Monitoring intracellular metabolite concentrations by moving horizon estimation based on kinetic modeling

Abstract

The biotechnology industry can significantly benefit from new paradigms such as smart manufacturing, digitalization and quality-by-design to render more competitive and robust processes. Real-time monitoring of key process parameters and performance indicators can facilitate the transition toward smart biomanufacturing. Since cells are typically used to catalyze biotechnological processes, online monitoring of the cell's health and intracellular metabolic status is of interest to the bioprocess industry. However, intracellular monitoring is challenging due to the intrinsic physical limitation imposed by the cell wall/membrane and the long time required for analytical measurements. This work outlines how soft sensors based on moving horizon estimation allow inferring the intracellular metabolite concentrations in bioprocesses, even for advanced or complex metabolic systems.

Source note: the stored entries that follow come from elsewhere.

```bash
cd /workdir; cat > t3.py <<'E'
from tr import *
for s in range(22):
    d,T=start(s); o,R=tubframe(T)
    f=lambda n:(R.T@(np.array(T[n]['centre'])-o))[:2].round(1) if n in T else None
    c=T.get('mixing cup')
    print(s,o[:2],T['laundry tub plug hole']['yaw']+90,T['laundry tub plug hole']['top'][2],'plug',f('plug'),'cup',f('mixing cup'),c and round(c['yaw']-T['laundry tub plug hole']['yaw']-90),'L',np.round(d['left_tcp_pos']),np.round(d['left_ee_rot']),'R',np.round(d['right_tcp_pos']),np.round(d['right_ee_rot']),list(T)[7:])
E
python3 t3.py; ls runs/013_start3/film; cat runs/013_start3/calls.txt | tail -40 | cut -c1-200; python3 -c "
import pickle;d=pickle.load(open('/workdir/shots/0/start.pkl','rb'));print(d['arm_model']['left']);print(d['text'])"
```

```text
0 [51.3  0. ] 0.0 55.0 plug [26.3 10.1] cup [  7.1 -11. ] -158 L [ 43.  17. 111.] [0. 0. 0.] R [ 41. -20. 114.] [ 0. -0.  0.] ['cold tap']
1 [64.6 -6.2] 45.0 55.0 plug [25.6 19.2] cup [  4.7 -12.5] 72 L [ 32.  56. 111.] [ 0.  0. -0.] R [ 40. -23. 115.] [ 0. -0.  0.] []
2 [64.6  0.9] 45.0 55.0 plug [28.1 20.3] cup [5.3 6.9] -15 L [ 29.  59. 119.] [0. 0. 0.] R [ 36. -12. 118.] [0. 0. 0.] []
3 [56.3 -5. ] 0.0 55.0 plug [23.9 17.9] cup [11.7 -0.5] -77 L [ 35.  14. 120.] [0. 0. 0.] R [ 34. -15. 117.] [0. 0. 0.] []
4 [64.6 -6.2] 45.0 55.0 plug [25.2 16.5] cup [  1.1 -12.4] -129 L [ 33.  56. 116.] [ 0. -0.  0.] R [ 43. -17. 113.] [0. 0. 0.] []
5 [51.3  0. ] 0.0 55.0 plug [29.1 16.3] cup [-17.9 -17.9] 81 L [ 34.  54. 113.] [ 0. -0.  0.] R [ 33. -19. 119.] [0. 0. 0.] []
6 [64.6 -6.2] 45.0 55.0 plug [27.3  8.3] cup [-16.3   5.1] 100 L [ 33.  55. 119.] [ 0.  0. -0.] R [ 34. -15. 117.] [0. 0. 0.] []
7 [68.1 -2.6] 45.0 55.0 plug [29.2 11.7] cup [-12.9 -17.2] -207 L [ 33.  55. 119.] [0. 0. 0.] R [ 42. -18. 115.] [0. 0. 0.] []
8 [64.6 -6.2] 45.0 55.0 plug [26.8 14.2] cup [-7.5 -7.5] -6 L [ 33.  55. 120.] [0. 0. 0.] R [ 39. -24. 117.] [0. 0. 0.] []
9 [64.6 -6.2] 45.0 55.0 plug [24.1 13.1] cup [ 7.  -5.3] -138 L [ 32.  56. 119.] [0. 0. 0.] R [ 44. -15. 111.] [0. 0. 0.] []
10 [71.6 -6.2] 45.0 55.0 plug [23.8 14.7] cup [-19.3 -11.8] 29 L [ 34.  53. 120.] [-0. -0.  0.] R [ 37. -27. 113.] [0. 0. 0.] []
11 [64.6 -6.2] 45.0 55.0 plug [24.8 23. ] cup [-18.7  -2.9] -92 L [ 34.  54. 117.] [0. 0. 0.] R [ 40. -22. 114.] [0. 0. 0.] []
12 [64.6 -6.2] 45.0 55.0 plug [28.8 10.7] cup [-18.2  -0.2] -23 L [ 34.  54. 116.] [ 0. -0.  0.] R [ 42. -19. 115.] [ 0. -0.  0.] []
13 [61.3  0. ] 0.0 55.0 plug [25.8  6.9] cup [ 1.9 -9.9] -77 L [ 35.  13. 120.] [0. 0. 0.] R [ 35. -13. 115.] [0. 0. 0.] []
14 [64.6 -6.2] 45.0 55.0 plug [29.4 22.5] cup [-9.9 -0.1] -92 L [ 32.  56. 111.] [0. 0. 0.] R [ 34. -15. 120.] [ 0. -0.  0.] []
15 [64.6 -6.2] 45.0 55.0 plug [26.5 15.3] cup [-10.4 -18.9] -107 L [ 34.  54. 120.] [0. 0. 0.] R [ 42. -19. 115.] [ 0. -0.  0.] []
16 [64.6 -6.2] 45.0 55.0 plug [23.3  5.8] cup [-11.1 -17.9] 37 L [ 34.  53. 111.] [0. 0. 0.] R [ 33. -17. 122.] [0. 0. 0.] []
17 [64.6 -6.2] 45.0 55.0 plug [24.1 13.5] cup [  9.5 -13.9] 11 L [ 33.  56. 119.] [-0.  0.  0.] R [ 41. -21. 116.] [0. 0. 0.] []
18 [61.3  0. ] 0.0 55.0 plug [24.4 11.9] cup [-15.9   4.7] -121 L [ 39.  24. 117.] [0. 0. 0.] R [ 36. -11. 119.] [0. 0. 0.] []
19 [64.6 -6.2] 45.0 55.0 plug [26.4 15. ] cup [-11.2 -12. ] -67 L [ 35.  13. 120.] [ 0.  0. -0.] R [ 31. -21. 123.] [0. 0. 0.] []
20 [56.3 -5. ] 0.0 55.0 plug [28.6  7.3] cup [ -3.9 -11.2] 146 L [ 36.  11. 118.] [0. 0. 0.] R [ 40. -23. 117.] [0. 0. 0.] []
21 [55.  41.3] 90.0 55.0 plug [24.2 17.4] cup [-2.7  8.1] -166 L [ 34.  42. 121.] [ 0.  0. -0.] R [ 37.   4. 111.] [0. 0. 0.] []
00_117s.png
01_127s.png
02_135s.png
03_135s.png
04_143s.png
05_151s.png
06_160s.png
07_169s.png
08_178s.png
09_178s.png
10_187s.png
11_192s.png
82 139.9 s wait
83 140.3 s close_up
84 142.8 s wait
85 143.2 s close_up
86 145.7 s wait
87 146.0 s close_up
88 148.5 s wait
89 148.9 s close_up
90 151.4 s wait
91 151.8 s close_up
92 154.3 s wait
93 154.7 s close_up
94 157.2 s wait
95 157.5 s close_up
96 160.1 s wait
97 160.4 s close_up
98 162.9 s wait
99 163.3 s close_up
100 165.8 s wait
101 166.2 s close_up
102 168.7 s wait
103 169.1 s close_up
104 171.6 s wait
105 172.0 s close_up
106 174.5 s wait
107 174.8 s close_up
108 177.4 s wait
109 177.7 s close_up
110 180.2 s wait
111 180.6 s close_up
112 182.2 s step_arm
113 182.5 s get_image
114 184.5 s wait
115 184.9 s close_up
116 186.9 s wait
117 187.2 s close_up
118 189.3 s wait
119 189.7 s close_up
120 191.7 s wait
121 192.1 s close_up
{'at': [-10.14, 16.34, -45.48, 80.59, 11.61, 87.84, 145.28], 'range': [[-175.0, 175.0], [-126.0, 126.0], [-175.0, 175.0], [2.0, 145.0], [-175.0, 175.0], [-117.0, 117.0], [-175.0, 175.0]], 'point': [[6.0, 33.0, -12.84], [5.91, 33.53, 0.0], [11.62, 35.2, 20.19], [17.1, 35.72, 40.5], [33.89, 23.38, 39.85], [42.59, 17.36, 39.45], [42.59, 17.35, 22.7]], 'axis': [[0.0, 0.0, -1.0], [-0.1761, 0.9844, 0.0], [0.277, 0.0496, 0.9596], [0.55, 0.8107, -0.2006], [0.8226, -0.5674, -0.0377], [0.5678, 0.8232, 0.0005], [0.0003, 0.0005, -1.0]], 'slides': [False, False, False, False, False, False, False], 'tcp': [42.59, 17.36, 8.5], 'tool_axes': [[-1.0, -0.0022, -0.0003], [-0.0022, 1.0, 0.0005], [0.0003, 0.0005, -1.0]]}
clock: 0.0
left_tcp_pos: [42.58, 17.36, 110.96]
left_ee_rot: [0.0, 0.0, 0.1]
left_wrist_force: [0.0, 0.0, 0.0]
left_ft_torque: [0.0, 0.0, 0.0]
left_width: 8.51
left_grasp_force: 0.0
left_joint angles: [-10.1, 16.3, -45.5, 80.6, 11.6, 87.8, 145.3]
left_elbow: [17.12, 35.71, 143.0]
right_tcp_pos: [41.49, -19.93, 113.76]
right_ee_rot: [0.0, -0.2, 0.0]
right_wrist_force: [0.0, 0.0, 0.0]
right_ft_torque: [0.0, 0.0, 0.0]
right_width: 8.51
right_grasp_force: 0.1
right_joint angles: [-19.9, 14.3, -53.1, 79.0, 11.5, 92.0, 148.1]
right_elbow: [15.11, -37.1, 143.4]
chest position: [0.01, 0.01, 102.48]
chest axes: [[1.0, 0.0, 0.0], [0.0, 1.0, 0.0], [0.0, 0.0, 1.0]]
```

For example, it can be applied for monitoring metabolic cybergenetic systems, whereby metabolic pathways are dynamically regulated via genetic circuits and external inputs. The moving horizon estimator uses a kinetic model of the central carbon and energy metabolism that describes the dynamics of the intracellular metabolites. We underline the use of moving horizon estimation considering the anaerobic fermentation of Escherichia coli with optogenetic regulation of the adenosine triphosphate turnover. With the information on the extracellular substrate, product and biomass concentrations, we could reconstruct the internal cell's metabolic state with a good performance.